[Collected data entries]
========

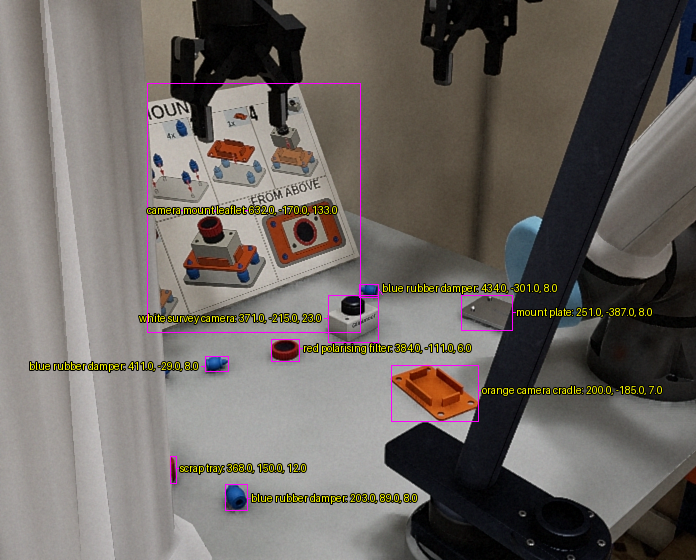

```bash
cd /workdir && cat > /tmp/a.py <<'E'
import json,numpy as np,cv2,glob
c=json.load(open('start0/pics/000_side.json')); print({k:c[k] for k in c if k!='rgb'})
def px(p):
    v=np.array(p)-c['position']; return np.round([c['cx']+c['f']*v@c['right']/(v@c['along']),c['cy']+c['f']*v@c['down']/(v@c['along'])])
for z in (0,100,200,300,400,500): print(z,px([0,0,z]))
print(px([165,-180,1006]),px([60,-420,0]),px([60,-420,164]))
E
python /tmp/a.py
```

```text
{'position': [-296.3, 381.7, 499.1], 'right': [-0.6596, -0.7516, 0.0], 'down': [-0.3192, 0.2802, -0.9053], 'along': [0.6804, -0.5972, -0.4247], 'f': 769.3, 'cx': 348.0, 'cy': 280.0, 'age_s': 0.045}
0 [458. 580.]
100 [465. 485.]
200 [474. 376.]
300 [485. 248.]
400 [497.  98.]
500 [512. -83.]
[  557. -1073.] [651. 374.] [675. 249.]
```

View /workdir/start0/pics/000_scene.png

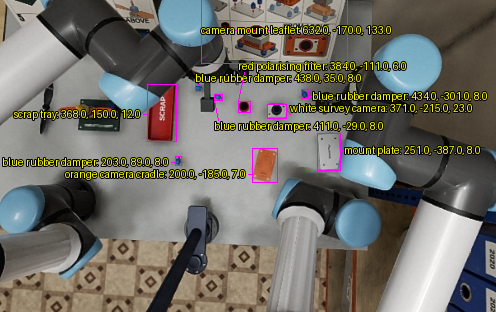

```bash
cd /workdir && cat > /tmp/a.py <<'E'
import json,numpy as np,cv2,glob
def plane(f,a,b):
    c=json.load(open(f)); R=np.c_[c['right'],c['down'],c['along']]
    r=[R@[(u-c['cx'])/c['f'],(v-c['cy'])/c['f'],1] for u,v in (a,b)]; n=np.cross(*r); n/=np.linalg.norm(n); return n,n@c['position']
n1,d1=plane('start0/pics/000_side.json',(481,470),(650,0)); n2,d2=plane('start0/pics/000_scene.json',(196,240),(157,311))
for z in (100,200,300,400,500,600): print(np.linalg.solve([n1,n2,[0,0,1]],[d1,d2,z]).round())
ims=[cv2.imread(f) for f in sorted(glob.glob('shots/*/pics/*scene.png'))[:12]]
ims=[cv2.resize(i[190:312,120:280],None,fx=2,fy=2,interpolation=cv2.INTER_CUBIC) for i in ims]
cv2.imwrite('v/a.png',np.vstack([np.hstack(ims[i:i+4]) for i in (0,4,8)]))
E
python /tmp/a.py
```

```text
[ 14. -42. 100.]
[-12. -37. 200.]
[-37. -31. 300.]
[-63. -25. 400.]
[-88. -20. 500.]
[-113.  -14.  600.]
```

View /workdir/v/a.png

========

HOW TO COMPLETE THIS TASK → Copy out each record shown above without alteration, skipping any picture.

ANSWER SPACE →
```bash
cd /workdir && cat > /tmp/a.py <<'E'
import json,numpy as np,cv2,glob
c=json.load(open('start0/pics/000_side.json')); print({k:c[k] for k in c if k!='rgb'})
def px(p):
    v=np.array(p)-c['position']; return np.round([c['cx']+c['f']*v@c['right']/(v@c['along']),c['cy']+c['f']*v@c['down']/(v@c['along'])])
for z in (0,100,200,300,400,500): print(z,px([0,0,z]))
print(px([165,-180,1006]),px([60,-420,0]),px([60,-420,164]))
E
python /tmp/a.py
```

```text
{'position': [-296.3, 381.7, 499.1], 'right': [-0.6596, -0.7516, 0.0], 'down': [-0.3192, 0.2802, -0.9053], 'along': [0.6804, -0.5972, -0.4247], 'f': 769.3, 'cx': 348.0, 'cy': 280.0, 'age_s': 0.045}
0 [458. 580.]
100 [465. 485.]
200 [474. 376.]
300 [485. 248.]
400 [497.  98.]
500 [512. -83.]
[  557. -1073.] [651. 374.] [675. 249.]
```

View /workdir/start0/pics/000_scene.png


```bash
cd /workdir && cat > /tmp/a.py <<'E'
import json,numpy as np,cv2,glob
def plane(f,a,b):
    c=json.load(open(f)); R=np.c_[c['right'],c['down'],c['along']]
    r=[R@[(u-c['cx'])/c['f'],(v-c['cy'])/c['f'],1] for u,v in (a,b)]; n=np.cross(*r); n/=np.linalg.norm(n); return n,n@c['position']
n1,d1=plane('start0/pics/000_side.json',(481,470),(650,0)); n2,d2=plane('start0/pics/000_scene.json',(196,240),(157,311))
for z in (100,200,300,400,500,600): print(np.linalg.solve([n1,n2,[0,0,1]],[d1,d2,z]).round())
ims=[cv2.imread(f) for f in sorted(glob.glob('shots/*/pics/*scene.png'))[:12]]
ims=[cv2.resize(i[190:312,120:280],None,fx=2,fy=2,interpolation=cv2.INTER_CUBIC) for i in ims]
cv2.imwrite('v/a.png',np.vstack([np.hstack(ims[i:i+4]) for i in (0,4,8)]))
E
python /tmp/a.py
```

```text
[ 14. -42. 100.]
[-12. -37. 200.]
[-37. -31. 300.]
[-63. -25. 400.]
[-88. -20. 500.]
[-113.  -14.  600.]
```

View /workdir/v/a.png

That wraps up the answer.